I’ve been saving this post for some time when I need to get into trouble. Well, that time will never come: I seem to get into trouble without trying and stay there. Anyway, here goes.
Men have ambivalent feelings about women’s attempts to civilize them. Think about a couple comic strips, Calvin and Hobbes and Dennis the Menace (not the lame TV show based on the latter). In both, the male protagonist faces a female antagonist, Suzy Derkins or Margaret Wade. In both, the girl at least sometimes wants to play with the boy, but strictly on her turf and on her terms. In both strips the key symbol for this female-directed play is the tea party, with kids and dolls sitting in chairs around a table on a lawn. The horror felt by the boy in (or at the thought of) that cootie-filled circumstance is one side of the ambivalence.
In both strips there is another male. Hobbes joins Calvin in the anti-female tree house club, but he also thinks girls are good for smooching.

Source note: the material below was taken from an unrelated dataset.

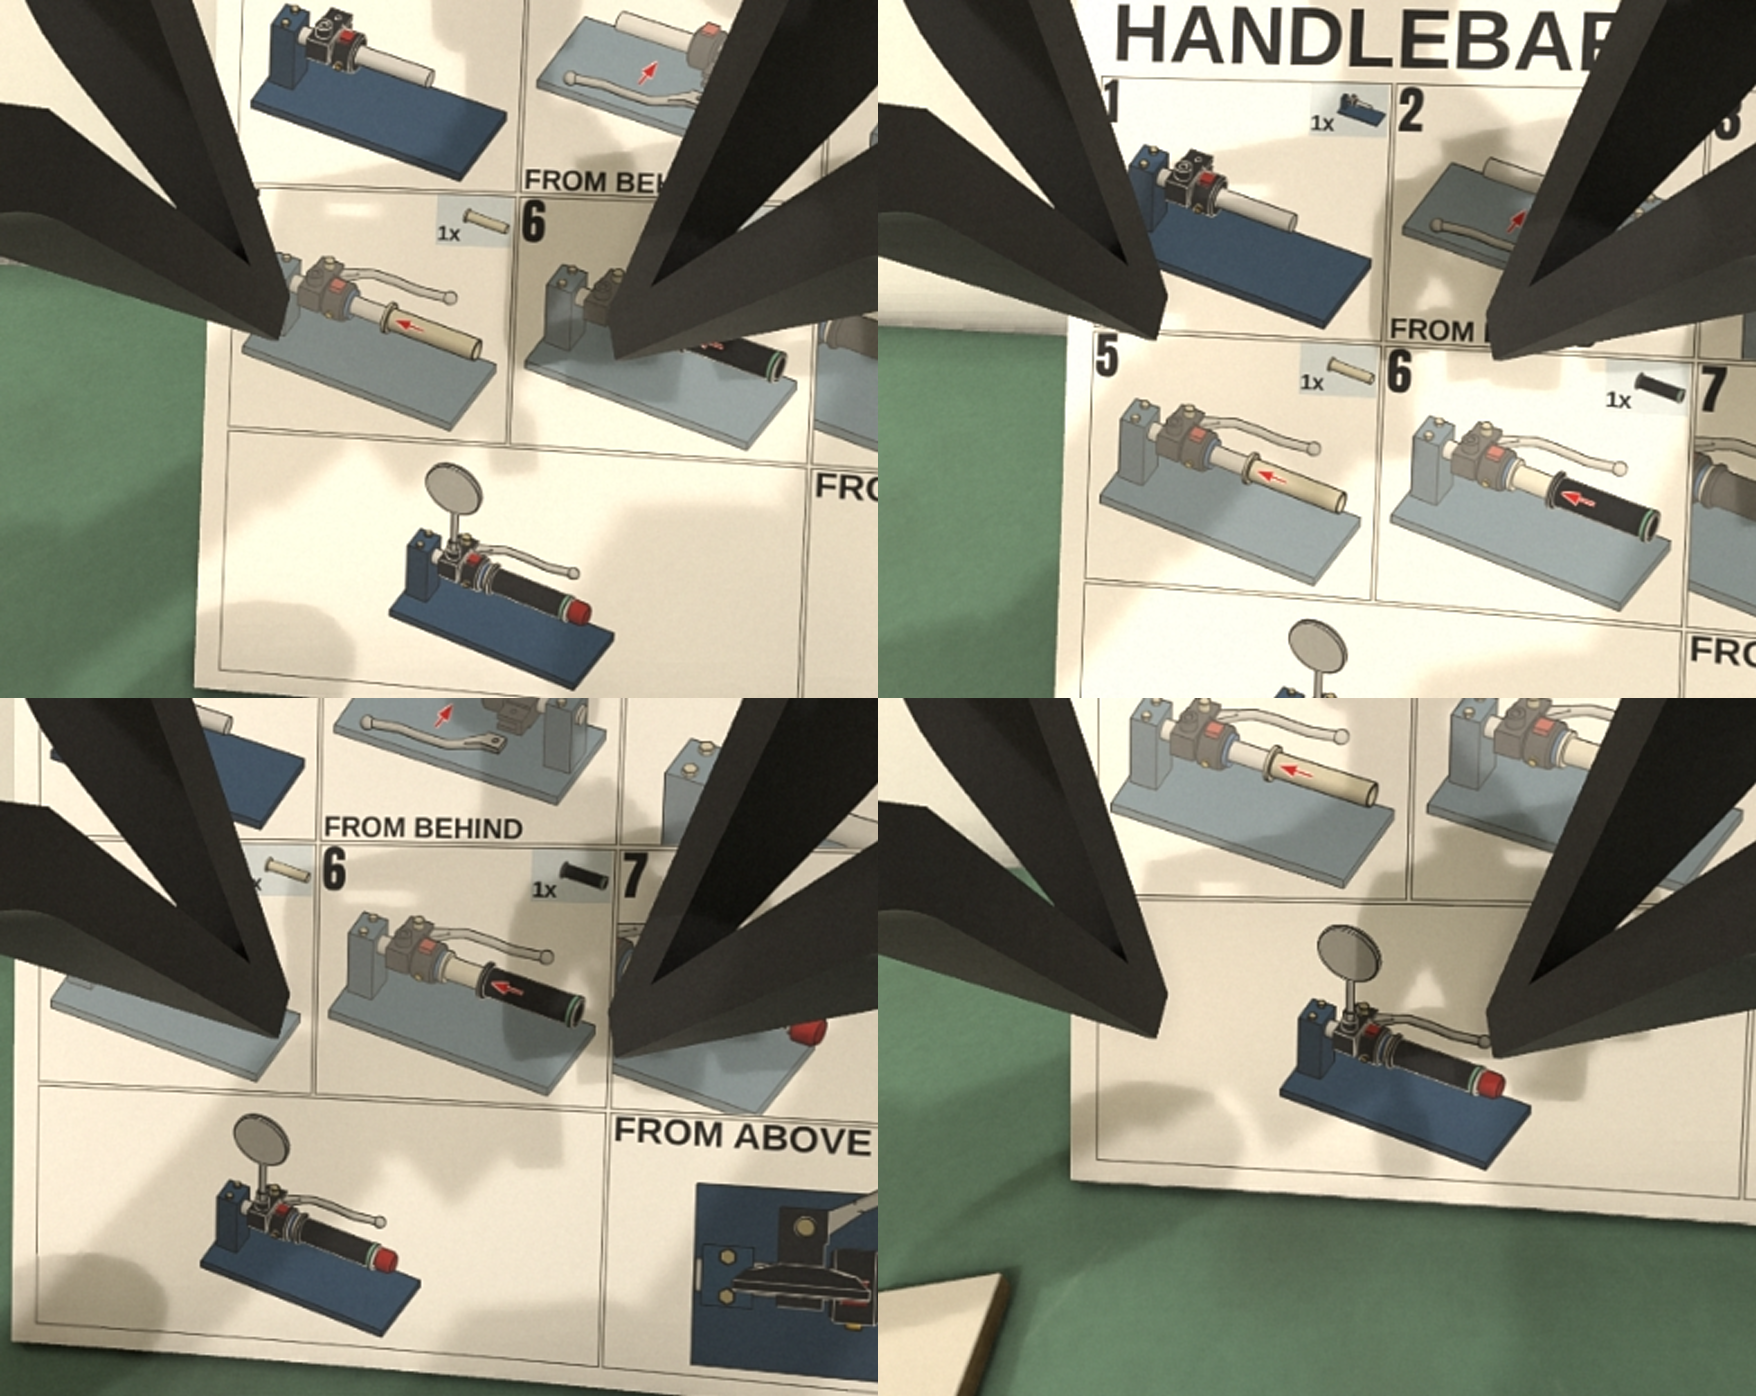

He gets lost once and then is found and given care and refreshment by Suzy at a tea party. Dennis’s friend Joey sometimes submits to bossy Margaret and sits down at the tea table, but Dennis takes him under his wing as an apprentice in how to be a boy.
Maturity comes when a man is able to make decisions about how he will balance the two sides, the desire not to be tamed by woman and the desire to be with a woman or to accomplish things that can only be done in cooperation with women.
I can’t say much about the woman’s side of all this, but I will say how the woman’s role in this looks to the man. It seems that there is always a gravitational pull toward wanting to civilize men. For the word “civilize” I would sometimes substitute “restrain” or “feminize.” It’s the tea party. Different women are all over the map in terms of how far they take this, but the gravity is always there. A man who is largely controlled by women in this regard is what we call “whipped.”
It’s important to say that none of this is a matter of good on one side and evil on the other. Women need far more reminders of that than men do. That gravity is often taken by women as meaning that their attempts to tame men are good and that the results they seek will be good for the men. Christianity has been identified with the civilizing / feminizing efforts directed toward naked pagans and men. But such efforts are no closer to discipleship to Jesus than other human intentions, inventions, foibles, and fables are.
So the Christian man, just like other men, has to assess and make decisions about the particular civilizing efforts on the part of women. And one of the most dangerous of those kinds of situations is when a woman blocks or allows access to something a man wants according to whether the man does or says the right things. (I’m not talking about sex.) He needs to assess whether he wants that something enough to jump through the hoops. Or in some situations, he might be able to figure out how to get what he wants in some other fashion. If so, then he can bypass to some extent the female-defined processes and move forward without the need for female assessment of himself and his plans.
What is at stake in such circumstances might be called the man’s “dignity,” but that term doesn’t quite catch the importance of what’s involved. And my experience is that women don’t get this and regard it as an annoyance or even belittle it. At best, they regard it just as something they have to deal with, something they place no value on in itself but only as what must be tolerated in order to be with men.